When the New York Times recently added fuel to the bogus plagiarism attacks on Rick Perlstein’s new book on Reagan, "The Invisible Bridge," with what Paul Krugman rightly derided as “‘opinions differ on shape of the planet’ reporting,’” I was immediately reminded of a somewhat mirror-image situation involving Ann Coulter's "Slander," in a 2002 review by Janet Maslin.

"Slander" was every bit as vacuous as Perlstein’s book is weighty, yet, though the Times' review of "Slander" was largely negative, the way both books were treated reinforced an odd, implicit false  equivalence between the two — and that is what I found particularly troubling. Much to the credit of the Times, its public editor, Margaret Sullivan, wrote a measured, yet devastating critique of how the Times had dealt with Perlstein’s book and the accusations against him. For example:

Felix Salmon, the media writer and editor, described the matter as “an entirely fake ‘controversy,’ ginned up wholly by wing nuts who think that Reagan is God and that any left-wing criticism of him, no matter how scholarly and intelligent, is tantamount to blasphemy.”

“The article clearly damages Perlstein,” Mr. Salmon wrote to me. “The New York Times is basically a co-conspirator here, in a concerted Swift-boating of Rick Perlstein. For shame.”

Yet, despite Sullivan’s exemplary performance — I have to restrain myself from quoting more of it — it  seems inevitable that the same sort of thing will happen again in the future, since the Times has no mechanism for examining, much less dealing with, the larger problems of false balance and superficial analysis, which the contrasting example of Maslin’s review of "Slander" illuminates.
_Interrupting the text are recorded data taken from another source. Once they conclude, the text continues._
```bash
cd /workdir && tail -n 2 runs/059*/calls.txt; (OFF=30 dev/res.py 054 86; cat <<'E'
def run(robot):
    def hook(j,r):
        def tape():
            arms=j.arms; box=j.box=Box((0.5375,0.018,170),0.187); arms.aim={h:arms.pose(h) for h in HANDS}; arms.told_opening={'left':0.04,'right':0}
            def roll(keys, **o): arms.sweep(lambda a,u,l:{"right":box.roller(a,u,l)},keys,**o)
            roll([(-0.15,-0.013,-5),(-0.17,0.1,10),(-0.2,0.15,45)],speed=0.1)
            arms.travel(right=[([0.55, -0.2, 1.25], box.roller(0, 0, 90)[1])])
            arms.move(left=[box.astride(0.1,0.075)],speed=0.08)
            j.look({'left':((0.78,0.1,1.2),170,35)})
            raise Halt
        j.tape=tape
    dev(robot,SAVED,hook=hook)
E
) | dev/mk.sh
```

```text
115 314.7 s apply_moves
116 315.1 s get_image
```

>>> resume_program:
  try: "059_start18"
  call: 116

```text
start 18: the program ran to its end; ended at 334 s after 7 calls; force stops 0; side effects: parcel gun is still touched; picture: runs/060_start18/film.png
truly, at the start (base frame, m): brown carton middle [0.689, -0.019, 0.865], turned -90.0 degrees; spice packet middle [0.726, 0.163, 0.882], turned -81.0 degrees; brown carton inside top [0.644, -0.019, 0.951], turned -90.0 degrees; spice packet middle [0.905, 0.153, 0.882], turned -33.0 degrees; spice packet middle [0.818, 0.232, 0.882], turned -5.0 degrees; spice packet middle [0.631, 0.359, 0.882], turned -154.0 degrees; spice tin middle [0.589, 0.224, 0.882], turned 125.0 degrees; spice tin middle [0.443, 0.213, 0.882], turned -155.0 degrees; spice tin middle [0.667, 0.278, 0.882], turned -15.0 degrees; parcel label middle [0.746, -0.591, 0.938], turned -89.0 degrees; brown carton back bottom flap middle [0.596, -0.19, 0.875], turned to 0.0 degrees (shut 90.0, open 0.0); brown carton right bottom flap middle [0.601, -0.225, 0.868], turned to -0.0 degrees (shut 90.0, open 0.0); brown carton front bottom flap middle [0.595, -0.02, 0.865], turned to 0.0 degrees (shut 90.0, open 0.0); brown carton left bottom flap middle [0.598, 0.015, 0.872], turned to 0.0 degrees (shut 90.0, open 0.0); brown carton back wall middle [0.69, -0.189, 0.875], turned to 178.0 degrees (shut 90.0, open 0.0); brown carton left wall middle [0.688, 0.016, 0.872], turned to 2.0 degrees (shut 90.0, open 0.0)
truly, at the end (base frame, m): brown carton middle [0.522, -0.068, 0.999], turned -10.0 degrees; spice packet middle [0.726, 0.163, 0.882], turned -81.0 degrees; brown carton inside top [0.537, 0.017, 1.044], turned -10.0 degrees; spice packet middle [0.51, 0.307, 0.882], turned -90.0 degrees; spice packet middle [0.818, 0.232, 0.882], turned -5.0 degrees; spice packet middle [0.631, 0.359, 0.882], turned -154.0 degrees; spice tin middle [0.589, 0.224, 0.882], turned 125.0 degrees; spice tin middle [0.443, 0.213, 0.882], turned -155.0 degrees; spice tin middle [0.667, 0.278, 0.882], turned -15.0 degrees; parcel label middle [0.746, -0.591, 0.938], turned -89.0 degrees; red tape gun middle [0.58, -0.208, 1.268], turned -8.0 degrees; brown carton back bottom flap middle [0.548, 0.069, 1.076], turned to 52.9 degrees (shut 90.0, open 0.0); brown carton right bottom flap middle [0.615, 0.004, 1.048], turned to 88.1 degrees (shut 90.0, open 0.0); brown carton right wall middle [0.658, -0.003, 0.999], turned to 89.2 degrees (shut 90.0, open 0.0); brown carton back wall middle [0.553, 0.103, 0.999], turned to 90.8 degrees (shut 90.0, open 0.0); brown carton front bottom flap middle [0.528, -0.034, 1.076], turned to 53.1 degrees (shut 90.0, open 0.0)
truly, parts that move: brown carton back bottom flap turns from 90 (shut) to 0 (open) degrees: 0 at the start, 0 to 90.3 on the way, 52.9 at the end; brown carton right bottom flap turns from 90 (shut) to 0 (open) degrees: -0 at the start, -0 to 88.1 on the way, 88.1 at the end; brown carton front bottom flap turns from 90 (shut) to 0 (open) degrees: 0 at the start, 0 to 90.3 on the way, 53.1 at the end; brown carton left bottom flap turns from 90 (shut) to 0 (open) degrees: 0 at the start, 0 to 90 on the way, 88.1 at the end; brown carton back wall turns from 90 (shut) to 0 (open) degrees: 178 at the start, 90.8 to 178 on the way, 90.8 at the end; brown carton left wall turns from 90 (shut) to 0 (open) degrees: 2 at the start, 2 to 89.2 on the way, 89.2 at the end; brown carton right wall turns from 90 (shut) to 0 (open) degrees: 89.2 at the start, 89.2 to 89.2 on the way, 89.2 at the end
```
While the Times' misguided article about Perlstein still favored him in some respects — any inkling of the truth inevitably would — its fundamental premise was wrong, and by treating the attacks on Perlstein as anything more than outright calumny it misstated the basic facts of the case.  The same was true, mirror image-style, of Maslin’s "Slander" review. In both cases the result was creating the appearance that there was much more there than was actually the case — that there was at least something of substance involved, rather than a total fraud.

Maslin appeared quite concerned to strike a balance. On the one hand, she referred to Coulter's “insult slinging,” right after providing a quote, which readers can assess for themselves. On the other hand, she wrote that “A great deal of research supports Ms. Coulter's wisecracks,” but the often bogus quality and content of that research remained hidden from view. Maslin even combined these two sides of her assessment in a single sentence: “Ms. Coulter relies on 780 footnotes (she is a lawyer) and a bottomless supply of bile,” but while the bile is quite easily quoted, it takes at least a little footwork to discover what the footnotes entail. And this is where Maslin and the Times badly failed their readers.

Maslin's review appeared on July 18, but Coulter's footnote, research and fact-check problems had already been discussed in the fledgling, pre-Howard Dean campaign blogosphere for several weeks prior to that. The fact that her footnotes often betrayed her claims, rather than supporting them, as footnotes are supposed to do, was already well known.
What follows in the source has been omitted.